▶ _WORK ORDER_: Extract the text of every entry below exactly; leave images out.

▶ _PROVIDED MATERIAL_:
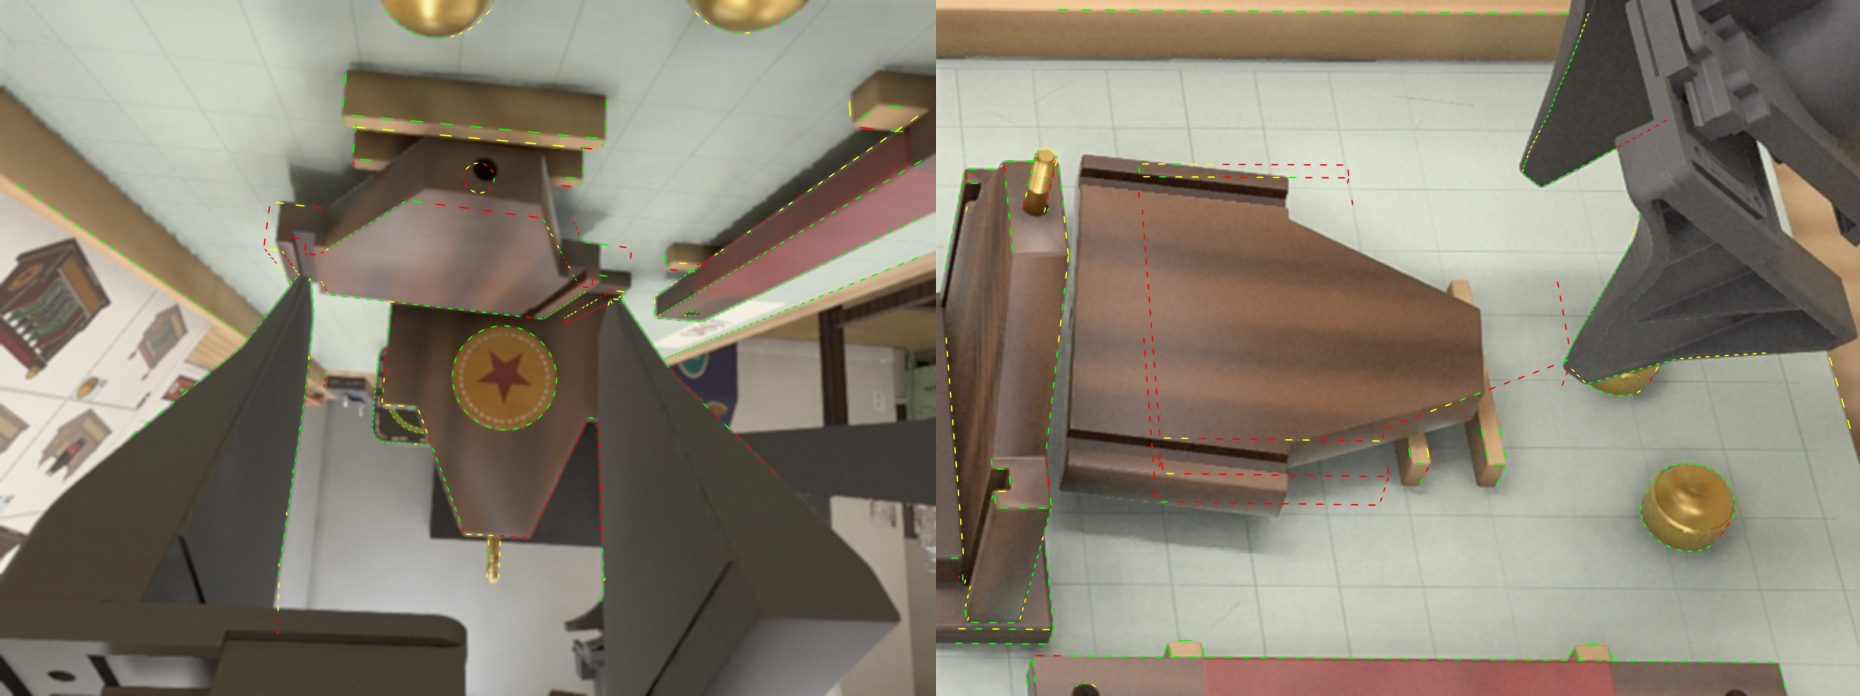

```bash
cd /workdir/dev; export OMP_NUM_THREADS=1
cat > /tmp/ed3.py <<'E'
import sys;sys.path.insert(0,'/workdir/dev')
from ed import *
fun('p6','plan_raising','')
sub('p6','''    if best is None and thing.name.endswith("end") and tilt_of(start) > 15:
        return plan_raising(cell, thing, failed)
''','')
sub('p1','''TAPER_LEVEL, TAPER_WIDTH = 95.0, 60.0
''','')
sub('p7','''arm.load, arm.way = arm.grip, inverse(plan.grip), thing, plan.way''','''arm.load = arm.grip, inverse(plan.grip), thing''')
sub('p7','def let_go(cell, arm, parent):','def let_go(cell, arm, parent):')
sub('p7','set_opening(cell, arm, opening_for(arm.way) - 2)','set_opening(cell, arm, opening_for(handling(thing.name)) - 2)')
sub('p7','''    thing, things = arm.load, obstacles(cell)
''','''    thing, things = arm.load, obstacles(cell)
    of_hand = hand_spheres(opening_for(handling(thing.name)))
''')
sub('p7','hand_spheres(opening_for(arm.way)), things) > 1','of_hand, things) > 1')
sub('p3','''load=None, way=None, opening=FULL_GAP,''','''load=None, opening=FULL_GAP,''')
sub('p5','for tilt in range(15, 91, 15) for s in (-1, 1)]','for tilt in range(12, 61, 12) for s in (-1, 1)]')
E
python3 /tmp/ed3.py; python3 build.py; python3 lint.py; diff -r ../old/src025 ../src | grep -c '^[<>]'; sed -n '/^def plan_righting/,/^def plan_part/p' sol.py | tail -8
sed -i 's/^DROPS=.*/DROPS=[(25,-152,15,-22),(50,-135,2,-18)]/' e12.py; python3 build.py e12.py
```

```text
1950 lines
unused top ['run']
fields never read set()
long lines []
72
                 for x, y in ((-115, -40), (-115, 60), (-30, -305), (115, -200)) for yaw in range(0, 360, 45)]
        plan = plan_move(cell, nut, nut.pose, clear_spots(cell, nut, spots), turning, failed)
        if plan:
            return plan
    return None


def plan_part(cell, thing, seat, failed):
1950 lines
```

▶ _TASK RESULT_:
```bash
cd /workdir/dev; export OMP_NUM_THREADS=1
cat > /tmp/ed3.py <<'E'
import sys;sys.path.insert(0,'/workdir/dev')
from ed import *
fun('p6','plan_raising','')
sub('p6','''    if best is None and thing.name.endswith("end") and tilt_of(start) > 15:
        return plan_raising(cell, thing, failed)
''','')
sub('p1','''TAPER_LEVEL, TAPER_WIDTH = 95.0, 60.0
''','')
sub('p7','''arm.load, arm.way = arm.grip, inverse(plan.grip), thing, plan.way''','''arm.load = arm.grip, inverse(plan.grip), thing''')
sub('p7','def let_go(cell, arm, parent):','def let_go(cell, arm, parent):')
sub('p7','set_opening(cell, arm, opening_for(arm.way) - 2)','set_opening(cell, arm, opening_for(handling(thing.name)) - 2)')
sub('p7','''    thing, things = arm.load, obstacles(cell)
''','''    thing, things = arm.load, obstacles(cell)
    of_hand = hand_spheres(opening_for(handling(thing.name)))
''')
sub('p7','hand_spheres(opening_for(arm.way)), things) > 1','of_hand, things) > 1')
sub('p3','''load=None, way=None, opening=FULL_GAP,''','''load=None, opening=FULL_GAP,''')
sub('p5','for tilt in range(15, 91, 15) for s in (-1, 1)]','for tilt in range(12, 61, 12) for s in (-1, 1)]')
E
python3 /tmp/ed3.py; python3 build.py; python3 lint.py; diff -r ../old/src025 ../src | grep -c '^[<>]'; sed -n '/^def plan_righting/,/^def plan_part/p' sol.py | tail -8
sed -i 's/^DROPS=.*/DROPS=[(25,-152,15,-22),(50,-135,2,-18)]/' e12.py; python3 build.py e12.py
```

```text
1950 lines
unused top ['run']
fields never read set()
long lines []
72
                 for x, y in ((-115, -40), (-115, 60), (-30, -305), (115, -200)) for yaw in range(0, 360, 45)]
        plan = plan_move(cell, nut, nut.pose, clear_spots(cell, nut, spots), turning, failed)
        if plan:
            return plan
    return None


def plan_part(cell, thing, seat, failed):
1950 lines
```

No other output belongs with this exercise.